June 3, 2011

.Procrastination.



The Internet has been flaky all week, which should have left me peace to be more productive without the distraction of social networking. Yet I continued to procrastinate.

I am only taking one class this summer due to baby’s arrival so its workload is quite manageable compared to what I’m accustomed to with grad school. Yet I continued to procrastinate.

We were given two weeks to complete our first assignment of the class, to create a research plan for our dissertation. What research area do we want to pursue? What research questions do we have? The assignment seems simple enough; I have several interests within human behavior that I’d like to further investigate. Yet I continue to procrastinate.

Do we see a pattern here? There is an obvious reason I’m avoiding this assignment, and surprisingly it isn’t the usual feelings of being overwhelmed by the quantity of tasks, but now it is the quality that overpowers me. How can I come up with a defined plan of research to pursue for the next several years of my life? The hundreds of hours I will pour into this one topic will define the start of my professional identity. This one topic will define how my professors, peers, future employers, and colleagues will perceive me. Yes, I can always grow into new research interests and collaborations, but this is the first impression many in the field will have of me as Jessica Tyler: the clinician, the researcher, the professional.
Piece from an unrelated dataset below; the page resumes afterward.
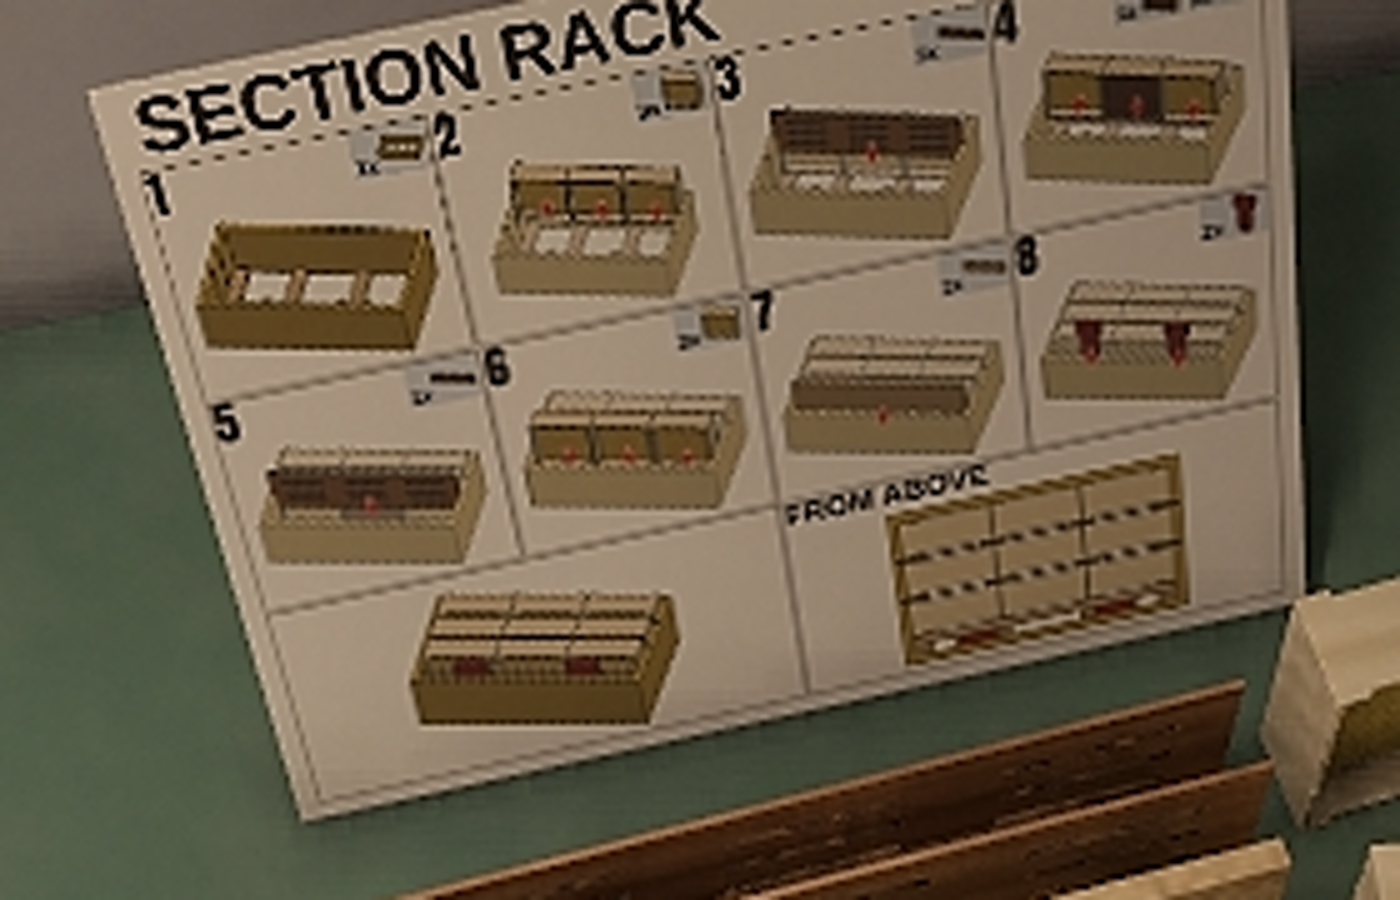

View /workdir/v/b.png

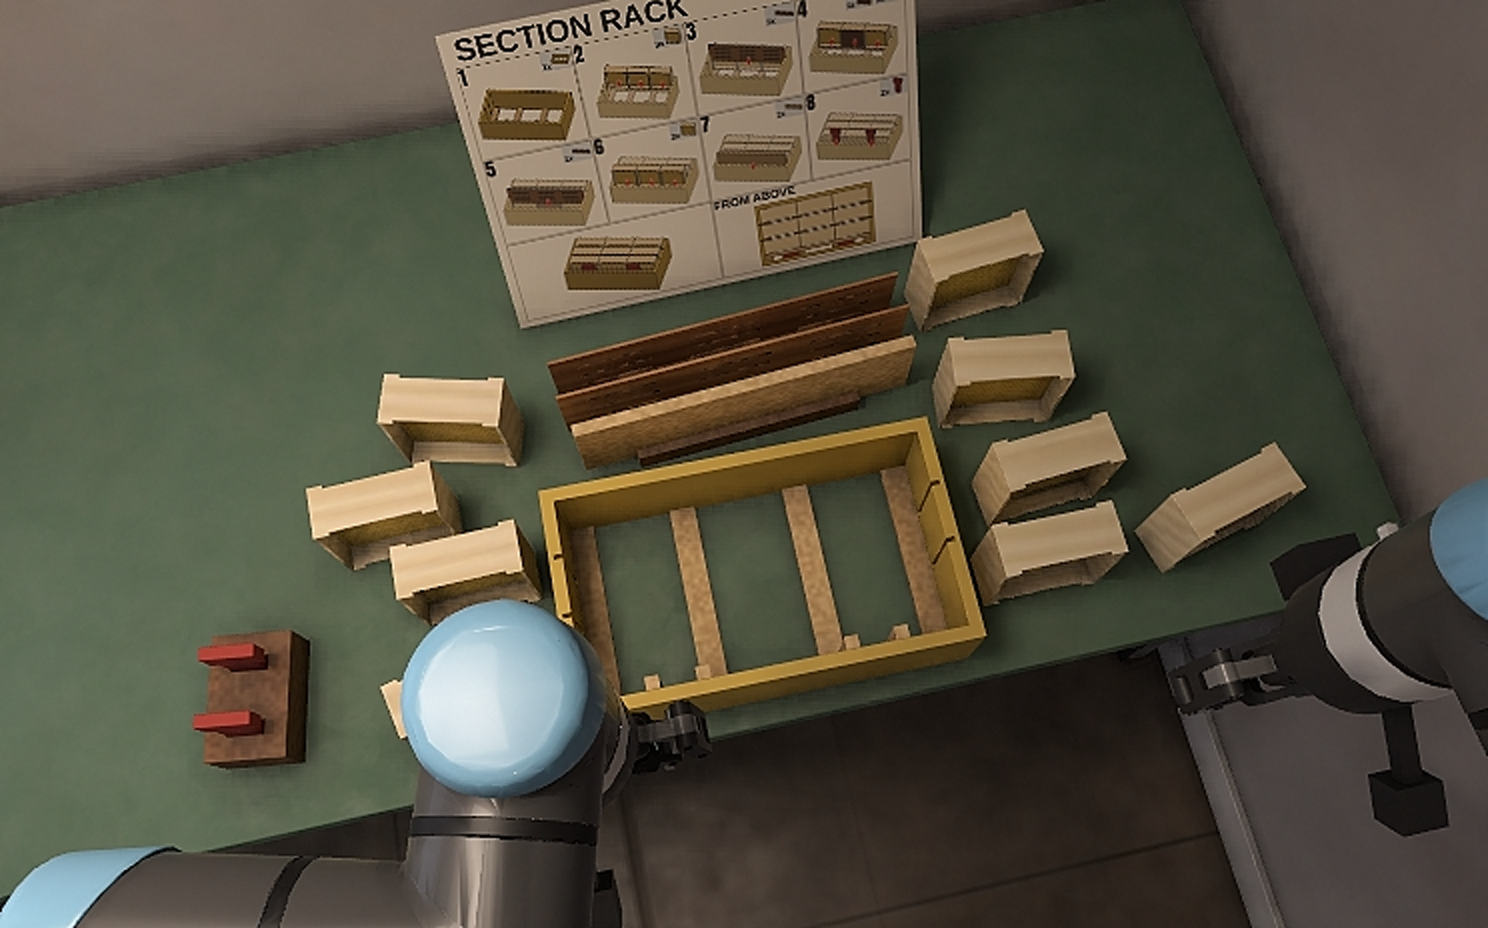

I’m comfortable with commitment in general. I find what I like and I like to stick with it; spontaneity is not something that drives me. While I always enjoy a little adventure, I flourish in stability and consistency. After all, I did already choose to make some of the biggest commitments possible in getting married at the age of 22, having a child at the age of {nearly} 25, and choosing a field (psychology) where I would invest almost a decade in just the educational component. Yet here, after finishing my first year of doctoral school… I stand dumbfounded on where to define myself as a researcher. The majority of my research in my Master’s program consisted of PTSD within the population of veterans. I thoroughly enjoyed that work and found fulfillment in it as I grew up an Army brat. I’m ready for another challenge though, in order to maintain a well-rounded vitae of course, but also to mollify my never-ending desire to know more.

So here I am… staring at a blank screen… trying to define my long-term focus in one night because I continued to procrastinate. Full of uncertainty and lack of focus, but also of excitement and anticipation in what the next few years will bring in the adventure of discovering my purpose in this crazy, beautiful, and many times illogical world.

1 comment:

Sarah said...

That is a huge task. The only advice I can give is to just read and read and keep your mind open on the subject and let it develop, if you can. I had to do a treatise project once (nothing like this of course!) and even though I wanted so badly to just decide what it would be right away, it in the end was so much better to be open minded and organic about it. Sometimes what you think is wasted time isn't wasted at all, it was time spent gathering your thoughts and shaping up what you want/need.